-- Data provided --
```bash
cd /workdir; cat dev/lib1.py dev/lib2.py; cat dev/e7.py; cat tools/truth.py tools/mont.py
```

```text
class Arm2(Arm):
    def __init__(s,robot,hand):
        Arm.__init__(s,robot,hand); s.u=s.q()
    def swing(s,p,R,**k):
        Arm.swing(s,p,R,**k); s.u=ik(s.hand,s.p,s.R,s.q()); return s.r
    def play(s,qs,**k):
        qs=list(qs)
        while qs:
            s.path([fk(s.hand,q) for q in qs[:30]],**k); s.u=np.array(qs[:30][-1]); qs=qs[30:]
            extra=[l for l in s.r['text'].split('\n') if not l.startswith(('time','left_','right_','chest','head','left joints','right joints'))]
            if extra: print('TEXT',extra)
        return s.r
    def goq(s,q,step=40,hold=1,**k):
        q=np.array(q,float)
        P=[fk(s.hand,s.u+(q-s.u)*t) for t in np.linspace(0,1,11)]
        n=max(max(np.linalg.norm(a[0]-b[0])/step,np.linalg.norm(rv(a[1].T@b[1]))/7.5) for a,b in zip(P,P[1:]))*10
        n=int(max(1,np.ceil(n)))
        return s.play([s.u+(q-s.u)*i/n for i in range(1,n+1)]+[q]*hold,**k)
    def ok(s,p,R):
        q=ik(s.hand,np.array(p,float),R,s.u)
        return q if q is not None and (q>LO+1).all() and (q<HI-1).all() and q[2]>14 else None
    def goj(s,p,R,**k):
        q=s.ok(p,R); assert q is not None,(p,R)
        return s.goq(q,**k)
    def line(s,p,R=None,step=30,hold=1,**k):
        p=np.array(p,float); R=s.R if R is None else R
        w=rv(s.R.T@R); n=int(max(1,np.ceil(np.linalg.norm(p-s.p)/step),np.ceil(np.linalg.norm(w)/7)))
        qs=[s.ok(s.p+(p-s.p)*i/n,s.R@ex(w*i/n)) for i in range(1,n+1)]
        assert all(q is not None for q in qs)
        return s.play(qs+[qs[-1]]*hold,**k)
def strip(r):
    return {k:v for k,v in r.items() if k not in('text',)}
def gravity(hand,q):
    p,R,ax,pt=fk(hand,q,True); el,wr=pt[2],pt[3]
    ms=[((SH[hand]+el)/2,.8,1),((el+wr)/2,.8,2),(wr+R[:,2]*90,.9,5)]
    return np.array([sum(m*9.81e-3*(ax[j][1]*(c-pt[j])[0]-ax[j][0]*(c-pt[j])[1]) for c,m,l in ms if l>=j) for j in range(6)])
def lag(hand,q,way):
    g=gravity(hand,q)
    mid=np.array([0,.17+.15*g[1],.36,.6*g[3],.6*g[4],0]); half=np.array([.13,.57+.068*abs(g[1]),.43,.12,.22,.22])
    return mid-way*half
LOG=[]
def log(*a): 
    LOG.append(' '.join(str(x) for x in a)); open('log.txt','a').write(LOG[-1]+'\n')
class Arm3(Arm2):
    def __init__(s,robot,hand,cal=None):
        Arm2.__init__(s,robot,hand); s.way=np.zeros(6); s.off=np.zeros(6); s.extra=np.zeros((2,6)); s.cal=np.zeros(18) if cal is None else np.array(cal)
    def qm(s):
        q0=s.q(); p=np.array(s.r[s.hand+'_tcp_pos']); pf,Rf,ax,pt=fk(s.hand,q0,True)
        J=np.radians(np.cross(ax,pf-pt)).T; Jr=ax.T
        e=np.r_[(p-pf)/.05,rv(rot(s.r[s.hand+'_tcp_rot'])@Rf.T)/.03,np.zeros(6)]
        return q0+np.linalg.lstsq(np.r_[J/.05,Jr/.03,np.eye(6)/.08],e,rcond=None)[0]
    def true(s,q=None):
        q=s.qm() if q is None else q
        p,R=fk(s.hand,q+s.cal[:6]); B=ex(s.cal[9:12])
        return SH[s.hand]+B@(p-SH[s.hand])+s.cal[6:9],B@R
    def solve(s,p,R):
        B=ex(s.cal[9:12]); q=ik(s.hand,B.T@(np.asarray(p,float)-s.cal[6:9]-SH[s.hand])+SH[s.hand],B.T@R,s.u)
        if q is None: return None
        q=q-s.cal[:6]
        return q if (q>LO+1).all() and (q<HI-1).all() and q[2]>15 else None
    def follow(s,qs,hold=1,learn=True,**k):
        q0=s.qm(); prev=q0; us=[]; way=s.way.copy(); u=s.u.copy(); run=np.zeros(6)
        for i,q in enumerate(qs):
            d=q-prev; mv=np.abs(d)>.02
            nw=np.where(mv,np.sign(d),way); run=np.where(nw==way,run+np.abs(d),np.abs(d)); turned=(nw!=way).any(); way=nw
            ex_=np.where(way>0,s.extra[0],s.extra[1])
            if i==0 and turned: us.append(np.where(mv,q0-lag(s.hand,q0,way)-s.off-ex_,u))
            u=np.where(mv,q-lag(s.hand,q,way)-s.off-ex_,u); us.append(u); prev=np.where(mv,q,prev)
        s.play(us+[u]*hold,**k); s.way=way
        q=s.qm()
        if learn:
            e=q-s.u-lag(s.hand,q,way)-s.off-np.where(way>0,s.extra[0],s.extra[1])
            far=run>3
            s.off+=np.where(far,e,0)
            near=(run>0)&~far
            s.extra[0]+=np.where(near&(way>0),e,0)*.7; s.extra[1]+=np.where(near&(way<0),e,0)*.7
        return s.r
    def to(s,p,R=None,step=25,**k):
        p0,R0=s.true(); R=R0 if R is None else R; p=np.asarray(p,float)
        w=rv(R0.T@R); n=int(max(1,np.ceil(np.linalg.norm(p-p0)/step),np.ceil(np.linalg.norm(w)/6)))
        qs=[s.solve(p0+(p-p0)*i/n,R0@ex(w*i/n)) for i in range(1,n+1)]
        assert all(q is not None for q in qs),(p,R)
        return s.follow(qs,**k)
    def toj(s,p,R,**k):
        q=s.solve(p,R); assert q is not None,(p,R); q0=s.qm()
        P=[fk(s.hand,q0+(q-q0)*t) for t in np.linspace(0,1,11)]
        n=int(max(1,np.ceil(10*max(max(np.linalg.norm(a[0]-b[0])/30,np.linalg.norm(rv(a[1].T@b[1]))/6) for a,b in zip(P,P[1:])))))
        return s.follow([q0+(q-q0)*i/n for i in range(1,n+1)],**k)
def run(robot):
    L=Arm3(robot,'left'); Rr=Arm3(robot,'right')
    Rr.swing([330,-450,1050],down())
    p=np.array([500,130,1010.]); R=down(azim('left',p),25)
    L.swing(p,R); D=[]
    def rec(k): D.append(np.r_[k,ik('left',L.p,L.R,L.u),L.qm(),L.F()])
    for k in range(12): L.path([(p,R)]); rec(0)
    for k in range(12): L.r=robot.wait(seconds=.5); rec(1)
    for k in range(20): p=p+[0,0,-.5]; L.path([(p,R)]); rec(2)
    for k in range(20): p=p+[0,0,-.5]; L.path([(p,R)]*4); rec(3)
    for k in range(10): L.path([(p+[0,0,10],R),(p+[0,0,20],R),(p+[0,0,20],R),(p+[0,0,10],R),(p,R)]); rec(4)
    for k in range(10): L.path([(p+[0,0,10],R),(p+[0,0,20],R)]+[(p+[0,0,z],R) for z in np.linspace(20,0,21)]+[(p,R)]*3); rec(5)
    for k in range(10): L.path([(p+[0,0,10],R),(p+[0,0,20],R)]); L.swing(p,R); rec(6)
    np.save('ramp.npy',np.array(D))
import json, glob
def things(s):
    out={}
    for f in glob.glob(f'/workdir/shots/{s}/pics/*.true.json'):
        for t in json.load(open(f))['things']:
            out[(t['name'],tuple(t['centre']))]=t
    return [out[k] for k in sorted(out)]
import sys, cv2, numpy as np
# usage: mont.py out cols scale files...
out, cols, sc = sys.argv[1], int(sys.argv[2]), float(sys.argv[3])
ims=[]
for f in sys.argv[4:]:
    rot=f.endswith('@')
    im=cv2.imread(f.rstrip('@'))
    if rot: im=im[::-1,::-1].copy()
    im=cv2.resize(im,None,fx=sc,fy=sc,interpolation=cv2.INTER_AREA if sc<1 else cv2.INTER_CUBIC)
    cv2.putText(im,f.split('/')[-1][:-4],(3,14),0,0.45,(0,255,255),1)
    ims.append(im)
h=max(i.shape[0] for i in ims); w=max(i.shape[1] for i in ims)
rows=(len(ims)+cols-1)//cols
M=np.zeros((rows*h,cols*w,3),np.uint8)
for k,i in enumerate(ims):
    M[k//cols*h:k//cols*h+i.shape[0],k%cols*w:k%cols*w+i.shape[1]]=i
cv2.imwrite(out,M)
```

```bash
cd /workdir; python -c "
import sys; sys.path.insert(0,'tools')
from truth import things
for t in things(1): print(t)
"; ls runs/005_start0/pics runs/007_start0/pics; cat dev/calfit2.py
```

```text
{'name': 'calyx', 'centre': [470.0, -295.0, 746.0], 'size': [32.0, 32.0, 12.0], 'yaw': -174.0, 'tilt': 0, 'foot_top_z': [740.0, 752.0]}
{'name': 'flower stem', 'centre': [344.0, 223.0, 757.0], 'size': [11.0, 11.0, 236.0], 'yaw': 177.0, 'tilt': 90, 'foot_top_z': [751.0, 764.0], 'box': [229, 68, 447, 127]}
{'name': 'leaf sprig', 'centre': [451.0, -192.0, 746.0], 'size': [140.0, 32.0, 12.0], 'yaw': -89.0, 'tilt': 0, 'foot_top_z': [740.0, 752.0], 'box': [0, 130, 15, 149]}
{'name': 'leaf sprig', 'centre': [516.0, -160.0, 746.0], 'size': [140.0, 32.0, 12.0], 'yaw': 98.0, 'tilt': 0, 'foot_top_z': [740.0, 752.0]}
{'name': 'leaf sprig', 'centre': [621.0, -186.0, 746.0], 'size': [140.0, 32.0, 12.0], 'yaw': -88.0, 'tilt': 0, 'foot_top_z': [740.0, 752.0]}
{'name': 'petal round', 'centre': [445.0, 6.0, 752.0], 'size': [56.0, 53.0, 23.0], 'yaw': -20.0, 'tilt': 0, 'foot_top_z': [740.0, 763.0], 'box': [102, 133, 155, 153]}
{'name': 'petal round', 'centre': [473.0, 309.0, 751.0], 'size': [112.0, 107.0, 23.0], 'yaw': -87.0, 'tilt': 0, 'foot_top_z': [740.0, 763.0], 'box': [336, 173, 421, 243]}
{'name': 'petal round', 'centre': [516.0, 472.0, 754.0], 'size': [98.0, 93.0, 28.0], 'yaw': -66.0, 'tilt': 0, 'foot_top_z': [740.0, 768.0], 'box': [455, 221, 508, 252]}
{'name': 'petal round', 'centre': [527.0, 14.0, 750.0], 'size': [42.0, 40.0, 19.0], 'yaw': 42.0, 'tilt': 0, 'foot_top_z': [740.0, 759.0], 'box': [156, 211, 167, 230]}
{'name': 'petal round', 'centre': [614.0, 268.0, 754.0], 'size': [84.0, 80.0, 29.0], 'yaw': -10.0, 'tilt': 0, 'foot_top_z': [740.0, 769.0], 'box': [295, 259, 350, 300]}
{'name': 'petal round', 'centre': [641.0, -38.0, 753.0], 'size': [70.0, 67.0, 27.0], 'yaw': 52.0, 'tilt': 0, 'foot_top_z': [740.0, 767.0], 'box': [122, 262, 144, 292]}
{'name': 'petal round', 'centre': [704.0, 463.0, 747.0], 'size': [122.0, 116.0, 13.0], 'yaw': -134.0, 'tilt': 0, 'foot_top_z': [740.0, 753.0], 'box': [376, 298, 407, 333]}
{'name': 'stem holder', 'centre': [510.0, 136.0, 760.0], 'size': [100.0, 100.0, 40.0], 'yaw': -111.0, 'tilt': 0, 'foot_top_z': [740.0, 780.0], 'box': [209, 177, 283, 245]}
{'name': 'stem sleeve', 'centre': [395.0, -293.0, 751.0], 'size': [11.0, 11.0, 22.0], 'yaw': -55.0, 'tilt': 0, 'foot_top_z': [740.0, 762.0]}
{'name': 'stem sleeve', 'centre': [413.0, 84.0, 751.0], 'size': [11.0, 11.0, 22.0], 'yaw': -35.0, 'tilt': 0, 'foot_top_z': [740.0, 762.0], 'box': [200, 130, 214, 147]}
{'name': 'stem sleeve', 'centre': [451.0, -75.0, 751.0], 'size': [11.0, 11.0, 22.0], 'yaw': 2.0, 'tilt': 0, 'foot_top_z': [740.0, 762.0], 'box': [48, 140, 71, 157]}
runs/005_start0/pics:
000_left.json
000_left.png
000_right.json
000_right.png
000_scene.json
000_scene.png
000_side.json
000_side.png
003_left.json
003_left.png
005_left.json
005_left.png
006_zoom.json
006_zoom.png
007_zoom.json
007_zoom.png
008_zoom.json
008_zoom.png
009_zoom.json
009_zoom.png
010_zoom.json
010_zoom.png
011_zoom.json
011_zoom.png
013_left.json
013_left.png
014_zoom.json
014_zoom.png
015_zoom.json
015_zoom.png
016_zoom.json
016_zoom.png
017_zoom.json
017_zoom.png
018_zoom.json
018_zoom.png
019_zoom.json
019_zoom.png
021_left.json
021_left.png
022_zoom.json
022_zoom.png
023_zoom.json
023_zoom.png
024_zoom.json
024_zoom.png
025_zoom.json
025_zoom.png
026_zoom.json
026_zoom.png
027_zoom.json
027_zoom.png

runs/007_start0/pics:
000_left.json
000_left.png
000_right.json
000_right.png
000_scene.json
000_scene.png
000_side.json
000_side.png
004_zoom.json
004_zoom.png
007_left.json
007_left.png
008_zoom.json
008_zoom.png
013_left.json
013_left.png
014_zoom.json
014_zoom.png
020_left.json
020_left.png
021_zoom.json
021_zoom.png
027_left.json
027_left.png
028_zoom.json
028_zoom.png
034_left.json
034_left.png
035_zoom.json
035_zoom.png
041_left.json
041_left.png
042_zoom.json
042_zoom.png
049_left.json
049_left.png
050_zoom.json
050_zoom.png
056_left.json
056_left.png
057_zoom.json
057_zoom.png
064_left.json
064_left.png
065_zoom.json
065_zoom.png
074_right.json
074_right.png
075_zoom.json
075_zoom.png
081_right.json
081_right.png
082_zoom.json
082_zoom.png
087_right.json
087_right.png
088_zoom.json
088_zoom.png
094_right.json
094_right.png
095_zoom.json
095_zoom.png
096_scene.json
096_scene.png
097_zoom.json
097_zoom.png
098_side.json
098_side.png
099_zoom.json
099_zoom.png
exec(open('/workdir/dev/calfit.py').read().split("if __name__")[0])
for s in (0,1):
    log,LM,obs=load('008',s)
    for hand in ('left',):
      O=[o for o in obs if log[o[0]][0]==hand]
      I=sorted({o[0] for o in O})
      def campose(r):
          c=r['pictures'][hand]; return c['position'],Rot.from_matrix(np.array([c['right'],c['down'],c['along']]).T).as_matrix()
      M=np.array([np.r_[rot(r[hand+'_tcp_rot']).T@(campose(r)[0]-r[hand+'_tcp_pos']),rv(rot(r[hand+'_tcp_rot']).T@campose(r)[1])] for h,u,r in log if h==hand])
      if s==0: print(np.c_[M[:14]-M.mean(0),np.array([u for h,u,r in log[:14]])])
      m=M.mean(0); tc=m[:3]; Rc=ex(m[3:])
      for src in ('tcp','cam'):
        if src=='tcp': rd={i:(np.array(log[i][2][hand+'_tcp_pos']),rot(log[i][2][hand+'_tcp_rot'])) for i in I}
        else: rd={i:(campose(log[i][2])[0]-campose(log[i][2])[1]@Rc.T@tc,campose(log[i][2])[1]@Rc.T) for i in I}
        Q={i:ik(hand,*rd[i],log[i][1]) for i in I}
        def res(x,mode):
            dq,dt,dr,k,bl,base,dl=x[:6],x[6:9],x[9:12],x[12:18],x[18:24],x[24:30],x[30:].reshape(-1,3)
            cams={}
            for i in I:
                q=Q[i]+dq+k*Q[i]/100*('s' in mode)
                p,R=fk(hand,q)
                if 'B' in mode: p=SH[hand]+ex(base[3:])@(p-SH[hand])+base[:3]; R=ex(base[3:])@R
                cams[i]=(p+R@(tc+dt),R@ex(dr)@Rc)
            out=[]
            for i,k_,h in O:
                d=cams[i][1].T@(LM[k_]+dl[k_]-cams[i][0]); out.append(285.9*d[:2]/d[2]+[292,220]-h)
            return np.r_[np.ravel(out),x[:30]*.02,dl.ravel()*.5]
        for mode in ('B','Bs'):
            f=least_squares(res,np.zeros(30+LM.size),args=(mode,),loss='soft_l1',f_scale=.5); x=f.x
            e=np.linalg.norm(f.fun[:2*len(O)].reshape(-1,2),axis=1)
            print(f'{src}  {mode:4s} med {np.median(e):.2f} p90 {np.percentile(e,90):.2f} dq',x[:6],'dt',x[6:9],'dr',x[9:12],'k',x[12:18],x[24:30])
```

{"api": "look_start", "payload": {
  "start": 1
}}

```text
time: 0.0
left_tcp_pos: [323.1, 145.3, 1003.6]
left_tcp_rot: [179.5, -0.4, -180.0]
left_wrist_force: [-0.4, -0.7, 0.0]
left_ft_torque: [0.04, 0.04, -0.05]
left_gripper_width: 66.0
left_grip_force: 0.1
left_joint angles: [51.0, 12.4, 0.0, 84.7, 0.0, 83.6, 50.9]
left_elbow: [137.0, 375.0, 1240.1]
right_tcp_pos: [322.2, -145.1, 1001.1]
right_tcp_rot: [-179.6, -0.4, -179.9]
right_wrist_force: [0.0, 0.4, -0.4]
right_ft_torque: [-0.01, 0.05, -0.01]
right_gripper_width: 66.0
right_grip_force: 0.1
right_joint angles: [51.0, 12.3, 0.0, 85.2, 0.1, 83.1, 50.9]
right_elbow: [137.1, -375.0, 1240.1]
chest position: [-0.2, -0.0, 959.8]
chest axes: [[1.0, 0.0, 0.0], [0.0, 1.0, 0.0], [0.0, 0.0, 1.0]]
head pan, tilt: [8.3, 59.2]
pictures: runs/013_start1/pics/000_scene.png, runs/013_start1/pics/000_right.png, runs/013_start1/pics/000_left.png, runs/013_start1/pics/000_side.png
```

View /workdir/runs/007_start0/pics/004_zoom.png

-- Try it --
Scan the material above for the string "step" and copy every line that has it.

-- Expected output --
    def goq(s,q,step=40,hold=1,**k):
        n=max(max(np.linalg.norm(a[0]-b[0])/step,np.linalg.norm(rv(a[1].T@b[1]))/7.5) for a,b in zip(P,P[1:]))*10
    def line(s,p,R=None,step=30,hold=1,**k):
        w=rv(s.R.T@R); n=int(max(1,np.ceil(np.linalg.norm(p-s.p)/step),np.ceil(np.linalg.norm(w)/7)))
    def to(s,p,R=None,step=25,**k):
        w=rv(R0.T@R); n=int(max(1,np.ceil(np.linalg.norm(p-p0)/step),np.ceil(np.linalg.norm(w)/6)))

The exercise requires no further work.